大阪市の人工島「夢洲」で開催された大阪・関西万博は10月13日、184日間の会期を終えて閉幕した。会期中の入場者総数は2557万人に上り、運営収支は230~280億円の黒字と見込まれている。
復興庁や経済産業省による福島復興展示、東北絆まつりなどのイベントが催され、福島県に関する情報が多く発信されたが、県民にとっては遠方で気軽に行けない場所であり、映像で雰囲気を味わうしかないという人も多かったのではないか。
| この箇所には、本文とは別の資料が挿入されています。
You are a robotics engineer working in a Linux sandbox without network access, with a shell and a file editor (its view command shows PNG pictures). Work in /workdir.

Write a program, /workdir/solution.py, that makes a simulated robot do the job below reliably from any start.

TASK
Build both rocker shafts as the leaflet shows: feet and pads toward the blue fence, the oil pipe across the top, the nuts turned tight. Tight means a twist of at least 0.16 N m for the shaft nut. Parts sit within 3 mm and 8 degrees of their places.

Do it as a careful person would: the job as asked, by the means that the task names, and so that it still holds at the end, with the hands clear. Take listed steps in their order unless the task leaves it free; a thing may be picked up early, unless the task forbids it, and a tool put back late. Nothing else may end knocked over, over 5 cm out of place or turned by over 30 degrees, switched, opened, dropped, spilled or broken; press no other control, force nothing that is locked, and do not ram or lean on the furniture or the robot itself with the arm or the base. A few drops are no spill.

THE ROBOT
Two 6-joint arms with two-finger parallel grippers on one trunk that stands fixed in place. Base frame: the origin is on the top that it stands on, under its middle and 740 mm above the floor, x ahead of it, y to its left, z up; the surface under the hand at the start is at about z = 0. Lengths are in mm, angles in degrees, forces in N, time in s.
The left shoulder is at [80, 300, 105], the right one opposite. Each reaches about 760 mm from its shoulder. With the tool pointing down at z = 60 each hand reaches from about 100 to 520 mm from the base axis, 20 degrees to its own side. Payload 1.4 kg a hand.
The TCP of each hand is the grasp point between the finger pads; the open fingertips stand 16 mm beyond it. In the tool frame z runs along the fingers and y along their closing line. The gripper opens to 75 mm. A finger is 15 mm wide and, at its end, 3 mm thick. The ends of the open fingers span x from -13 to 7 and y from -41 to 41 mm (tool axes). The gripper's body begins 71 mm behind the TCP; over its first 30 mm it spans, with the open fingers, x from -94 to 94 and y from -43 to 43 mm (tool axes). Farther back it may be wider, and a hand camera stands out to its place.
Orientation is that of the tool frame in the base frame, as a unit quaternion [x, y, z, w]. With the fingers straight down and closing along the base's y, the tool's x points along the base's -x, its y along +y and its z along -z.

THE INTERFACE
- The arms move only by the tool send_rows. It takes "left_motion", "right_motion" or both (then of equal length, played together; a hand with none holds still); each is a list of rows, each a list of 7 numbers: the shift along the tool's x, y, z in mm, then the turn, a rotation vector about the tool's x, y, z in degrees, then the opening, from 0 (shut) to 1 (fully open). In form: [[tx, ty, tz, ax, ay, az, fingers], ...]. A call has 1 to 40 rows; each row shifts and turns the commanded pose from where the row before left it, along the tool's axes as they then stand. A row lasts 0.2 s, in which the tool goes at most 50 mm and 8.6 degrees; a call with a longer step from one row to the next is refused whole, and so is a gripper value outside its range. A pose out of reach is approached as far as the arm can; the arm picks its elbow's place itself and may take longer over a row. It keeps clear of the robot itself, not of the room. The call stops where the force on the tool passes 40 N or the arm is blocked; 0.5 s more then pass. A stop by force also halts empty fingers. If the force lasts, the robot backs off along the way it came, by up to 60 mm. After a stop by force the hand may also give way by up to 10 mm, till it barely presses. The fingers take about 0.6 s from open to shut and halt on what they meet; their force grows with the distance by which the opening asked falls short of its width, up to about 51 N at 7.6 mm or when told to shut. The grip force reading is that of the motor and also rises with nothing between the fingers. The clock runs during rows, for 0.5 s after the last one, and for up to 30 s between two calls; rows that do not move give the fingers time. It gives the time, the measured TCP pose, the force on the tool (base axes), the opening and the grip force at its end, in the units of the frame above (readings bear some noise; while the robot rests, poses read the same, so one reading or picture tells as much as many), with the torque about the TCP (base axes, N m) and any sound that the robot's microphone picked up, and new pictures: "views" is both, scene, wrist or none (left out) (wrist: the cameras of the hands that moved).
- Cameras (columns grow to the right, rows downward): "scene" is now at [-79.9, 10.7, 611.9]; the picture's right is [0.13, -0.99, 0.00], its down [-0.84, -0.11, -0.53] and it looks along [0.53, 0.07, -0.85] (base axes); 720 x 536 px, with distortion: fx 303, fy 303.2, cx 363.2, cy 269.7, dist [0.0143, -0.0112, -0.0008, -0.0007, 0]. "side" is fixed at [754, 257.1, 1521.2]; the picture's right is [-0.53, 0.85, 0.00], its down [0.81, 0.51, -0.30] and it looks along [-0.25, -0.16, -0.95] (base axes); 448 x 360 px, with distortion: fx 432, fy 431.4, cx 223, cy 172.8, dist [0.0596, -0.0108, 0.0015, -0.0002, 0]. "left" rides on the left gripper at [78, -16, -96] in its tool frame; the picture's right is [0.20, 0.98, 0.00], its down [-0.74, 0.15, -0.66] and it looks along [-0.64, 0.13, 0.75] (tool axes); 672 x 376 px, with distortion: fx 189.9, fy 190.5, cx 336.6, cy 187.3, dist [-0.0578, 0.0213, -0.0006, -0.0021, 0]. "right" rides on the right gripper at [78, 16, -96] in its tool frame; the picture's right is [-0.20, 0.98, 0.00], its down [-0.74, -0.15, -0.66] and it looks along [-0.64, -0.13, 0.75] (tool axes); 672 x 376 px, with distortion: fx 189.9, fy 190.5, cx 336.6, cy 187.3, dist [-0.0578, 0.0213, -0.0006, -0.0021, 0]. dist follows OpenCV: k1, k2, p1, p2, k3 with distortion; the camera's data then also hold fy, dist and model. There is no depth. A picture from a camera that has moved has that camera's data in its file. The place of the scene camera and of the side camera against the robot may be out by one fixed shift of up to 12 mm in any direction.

そうした中、楢葉町議会9月定例会では、総務環境常任委員会と経済福祉常任委員会の合同視察として、関西方面に行くことを決議。旅程に万博会場も含まれていたことから、「観光目的の色が濃い視察だったのではないか」と町民の間で疑問の声が上がっている。
「議案が発議された際、松本明平町議(2期)が『住民の理解が得られるのか』と疑問を呈したが、賛成8、反対1の賛成多数で可決された。『最初から万博目的で視察を決めたのではないか』とささやかれています」(楢葉町在住の年配男性)
同町議会事務局に確認したところ、合同視察は10月8日から10日までの日程で行われた。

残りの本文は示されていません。